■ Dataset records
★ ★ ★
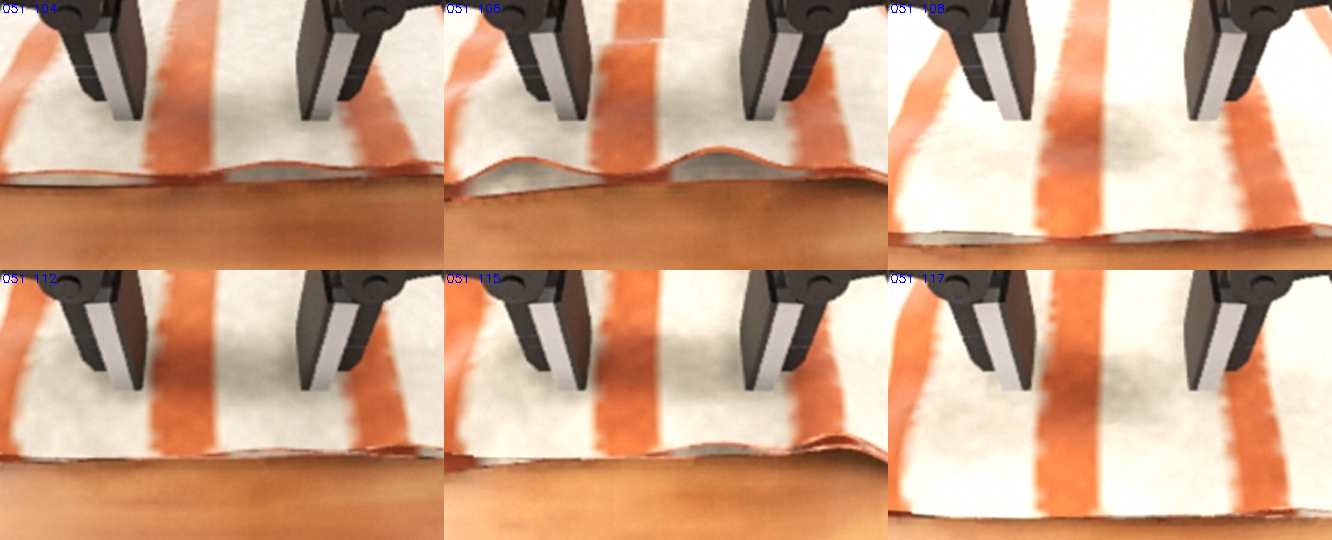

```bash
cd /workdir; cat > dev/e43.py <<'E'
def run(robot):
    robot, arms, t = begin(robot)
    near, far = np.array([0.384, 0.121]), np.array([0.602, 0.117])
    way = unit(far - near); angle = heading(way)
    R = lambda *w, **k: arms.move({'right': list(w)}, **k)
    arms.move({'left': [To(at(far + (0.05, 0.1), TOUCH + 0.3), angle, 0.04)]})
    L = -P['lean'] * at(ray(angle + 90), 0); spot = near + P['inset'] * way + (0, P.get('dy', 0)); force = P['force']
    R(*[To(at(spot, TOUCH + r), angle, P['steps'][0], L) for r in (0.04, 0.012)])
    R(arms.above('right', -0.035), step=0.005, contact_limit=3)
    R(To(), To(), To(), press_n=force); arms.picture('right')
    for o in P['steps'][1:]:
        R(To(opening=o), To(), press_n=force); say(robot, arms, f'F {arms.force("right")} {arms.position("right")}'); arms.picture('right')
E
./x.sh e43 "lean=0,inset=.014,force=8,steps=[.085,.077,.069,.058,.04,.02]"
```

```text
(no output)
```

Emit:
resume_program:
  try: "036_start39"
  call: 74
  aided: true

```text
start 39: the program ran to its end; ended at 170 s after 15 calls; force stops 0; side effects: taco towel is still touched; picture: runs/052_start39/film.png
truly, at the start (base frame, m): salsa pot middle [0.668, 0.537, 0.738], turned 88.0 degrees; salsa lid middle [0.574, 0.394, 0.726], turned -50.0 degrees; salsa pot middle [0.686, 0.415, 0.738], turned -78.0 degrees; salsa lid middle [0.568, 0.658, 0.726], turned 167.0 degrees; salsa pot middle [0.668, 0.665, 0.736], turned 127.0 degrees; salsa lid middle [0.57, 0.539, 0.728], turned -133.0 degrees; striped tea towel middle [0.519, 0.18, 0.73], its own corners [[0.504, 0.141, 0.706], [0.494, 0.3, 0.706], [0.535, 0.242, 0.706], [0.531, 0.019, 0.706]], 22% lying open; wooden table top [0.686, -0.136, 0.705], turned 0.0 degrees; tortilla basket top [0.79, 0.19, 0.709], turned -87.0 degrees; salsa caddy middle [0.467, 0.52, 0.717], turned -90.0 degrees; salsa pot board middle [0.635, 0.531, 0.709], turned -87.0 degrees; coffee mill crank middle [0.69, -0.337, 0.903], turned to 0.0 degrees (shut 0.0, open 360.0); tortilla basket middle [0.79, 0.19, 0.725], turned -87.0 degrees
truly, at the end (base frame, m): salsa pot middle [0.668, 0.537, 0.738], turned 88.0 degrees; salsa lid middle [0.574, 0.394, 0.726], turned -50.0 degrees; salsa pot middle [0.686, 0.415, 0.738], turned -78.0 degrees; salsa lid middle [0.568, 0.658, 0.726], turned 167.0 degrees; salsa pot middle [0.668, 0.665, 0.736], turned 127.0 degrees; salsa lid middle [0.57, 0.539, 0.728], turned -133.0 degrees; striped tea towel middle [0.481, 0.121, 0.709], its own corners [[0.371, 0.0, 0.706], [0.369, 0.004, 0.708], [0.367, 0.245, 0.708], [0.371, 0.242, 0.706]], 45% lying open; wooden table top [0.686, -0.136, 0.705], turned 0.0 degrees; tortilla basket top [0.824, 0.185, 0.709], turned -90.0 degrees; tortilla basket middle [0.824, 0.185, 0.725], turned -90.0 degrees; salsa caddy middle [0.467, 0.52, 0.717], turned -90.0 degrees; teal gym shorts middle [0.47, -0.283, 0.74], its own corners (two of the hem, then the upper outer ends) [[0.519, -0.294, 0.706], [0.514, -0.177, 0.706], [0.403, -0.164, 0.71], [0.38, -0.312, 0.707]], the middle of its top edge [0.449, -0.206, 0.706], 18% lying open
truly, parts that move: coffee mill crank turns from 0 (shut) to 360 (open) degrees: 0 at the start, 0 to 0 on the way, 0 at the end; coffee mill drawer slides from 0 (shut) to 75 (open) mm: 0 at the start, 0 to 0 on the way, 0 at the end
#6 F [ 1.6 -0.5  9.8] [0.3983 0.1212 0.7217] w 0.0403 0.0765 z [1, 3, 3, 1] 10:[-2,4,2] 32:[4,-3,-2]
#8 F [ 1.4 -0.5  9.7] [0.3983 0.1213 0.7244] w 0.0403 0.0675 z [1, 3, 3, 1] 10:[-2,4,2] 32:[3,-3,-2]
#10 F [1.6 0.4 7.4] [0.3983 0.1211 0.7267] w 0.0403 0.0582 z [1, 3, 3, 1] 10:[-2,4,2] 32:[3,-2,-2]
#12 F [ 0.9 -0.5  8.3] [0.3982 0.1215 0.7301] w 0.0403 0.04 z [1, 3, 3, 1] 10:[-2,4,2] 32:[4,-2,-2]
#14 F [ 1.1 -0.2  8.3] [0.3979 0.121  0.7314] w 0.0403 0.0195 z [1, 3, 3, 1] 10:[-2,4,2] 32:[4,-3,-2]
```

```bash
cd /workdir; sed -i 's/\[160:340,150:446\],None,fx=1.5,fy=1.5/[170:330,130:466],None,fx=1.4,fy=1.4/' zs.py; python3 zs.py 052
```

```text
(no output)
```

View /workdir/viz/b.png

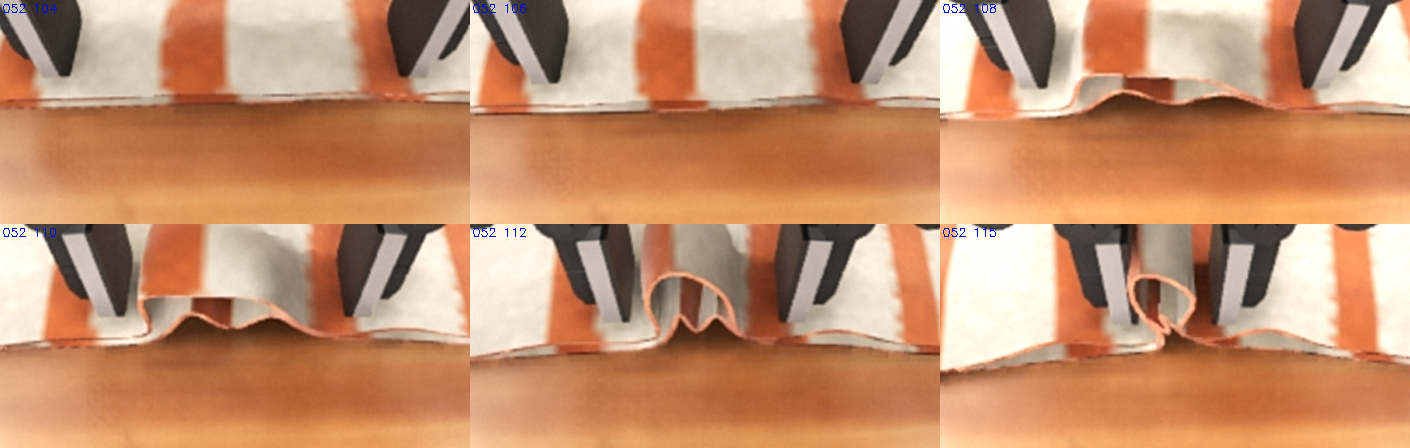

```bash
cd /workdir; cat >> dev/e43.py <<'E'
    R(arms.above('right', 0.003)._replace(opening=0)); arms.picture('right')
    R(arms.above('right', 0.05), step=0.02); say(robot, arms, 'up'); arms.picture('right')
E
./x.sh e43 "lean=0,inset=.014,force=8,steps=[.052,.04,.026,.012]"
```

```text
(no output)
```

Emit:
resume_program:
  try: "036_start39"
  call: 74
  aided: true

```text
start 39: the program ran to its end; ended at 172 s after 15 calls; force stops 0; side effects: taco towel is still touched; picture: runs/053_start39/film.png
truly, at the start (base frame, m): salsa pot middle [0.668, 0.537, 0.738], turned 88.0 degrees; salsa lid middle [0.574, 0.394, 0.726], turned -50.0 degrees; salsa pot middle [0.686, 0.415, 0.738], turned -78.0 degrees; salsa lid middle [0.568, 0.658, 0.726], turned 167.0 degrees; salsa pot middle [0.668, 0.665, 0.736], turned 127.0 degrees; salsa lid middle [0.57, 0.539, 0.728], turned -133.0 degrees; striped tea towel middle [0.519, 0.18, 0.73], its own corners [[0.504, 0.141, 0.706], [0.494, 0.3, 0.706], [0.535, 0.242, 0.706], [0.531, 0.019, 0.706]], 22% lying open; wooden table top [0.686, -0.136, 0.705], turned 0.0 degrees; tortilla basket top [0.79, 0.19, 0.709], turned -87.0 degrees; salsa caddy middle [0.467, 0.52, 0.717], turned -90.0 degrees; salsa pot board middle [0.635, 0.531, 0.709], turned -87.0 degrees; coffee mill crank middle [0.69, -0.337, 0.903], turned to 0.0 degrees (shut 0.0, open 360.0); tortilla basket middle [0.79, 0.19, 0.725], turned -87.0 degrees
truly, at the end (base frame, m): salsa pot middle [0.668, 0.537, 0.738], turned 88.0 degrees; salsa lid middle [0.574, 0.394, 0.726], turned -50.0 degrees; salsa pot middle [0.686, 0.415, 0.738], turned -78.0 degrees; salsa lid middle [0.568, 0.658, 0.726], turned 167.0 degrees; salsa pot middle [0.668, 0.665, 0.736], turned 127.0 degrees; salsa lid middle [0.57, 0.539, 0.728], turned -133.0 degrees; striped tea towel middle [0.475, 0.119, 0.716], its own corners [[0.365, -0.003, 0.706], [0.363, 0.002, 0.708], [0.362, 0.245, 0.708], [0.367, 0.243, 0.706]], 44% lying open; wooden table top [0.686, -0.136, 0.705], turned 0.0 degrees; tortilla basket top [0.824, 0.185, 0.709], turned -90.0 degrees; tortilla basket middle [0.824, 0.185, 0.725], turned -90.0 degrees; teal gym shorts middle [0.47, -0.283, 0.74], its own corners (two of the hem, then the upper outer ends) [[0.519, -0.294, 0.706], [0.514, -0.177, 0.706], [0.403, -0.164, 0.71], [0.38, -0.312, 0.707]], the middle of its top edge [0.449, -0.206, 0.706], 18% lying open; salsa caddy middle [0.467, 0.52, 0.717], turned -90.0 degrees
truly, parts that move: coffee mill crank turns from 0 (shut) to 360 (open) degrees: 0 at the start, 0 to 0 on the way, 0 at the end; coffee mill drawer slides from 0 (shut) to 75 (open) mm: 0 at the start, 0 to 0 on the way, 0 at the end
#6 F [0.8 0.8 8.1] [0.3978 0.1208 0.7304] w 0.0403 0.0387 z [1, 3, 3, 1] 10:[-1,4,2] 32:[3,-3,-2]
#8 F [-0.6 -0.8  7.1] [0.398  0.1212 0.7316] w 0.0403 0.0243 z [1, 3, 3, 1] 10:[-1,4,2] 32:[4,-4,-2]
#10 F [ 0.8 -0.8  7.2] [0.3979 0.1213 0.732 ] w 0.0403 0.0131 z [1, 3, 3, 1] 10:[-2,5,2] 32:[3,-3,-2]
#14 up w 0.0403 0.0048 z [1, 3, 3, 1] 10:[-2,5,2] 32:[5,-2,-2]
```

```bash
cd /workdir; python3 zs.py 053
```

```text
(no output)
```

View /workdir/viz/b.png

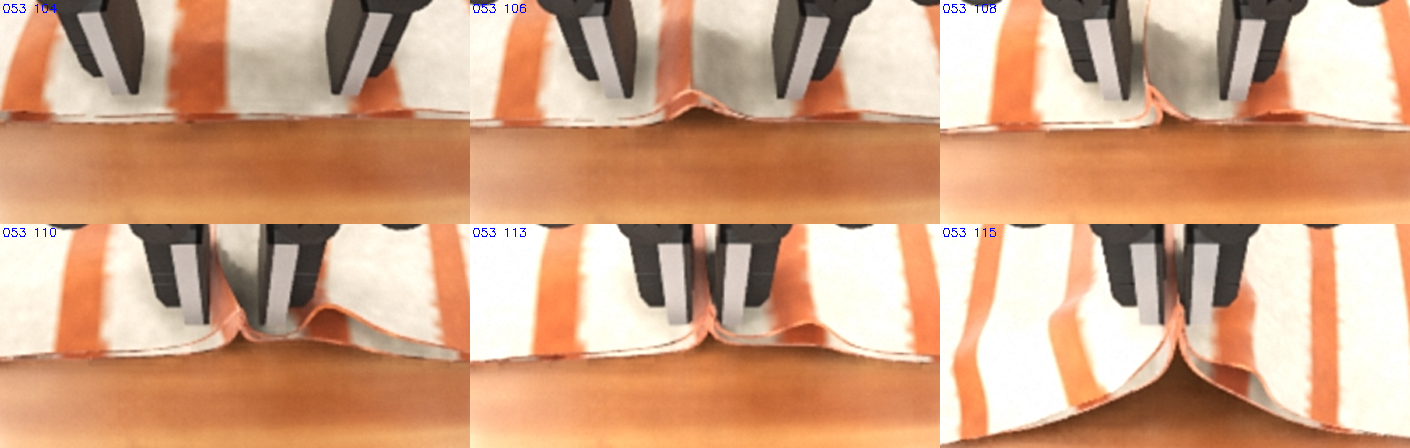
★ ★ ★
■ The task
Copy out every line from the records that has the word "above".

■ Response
    R(arms.above('right', -0.035), step=0.005, contact_limit=3)
    R(arms.above('right', 0.003)._replace(opening=0)); arms.picture('right')
    R(arms.above('right', 0.05), step=0.02); say(robot, arms, 'up'); arms.picture('right')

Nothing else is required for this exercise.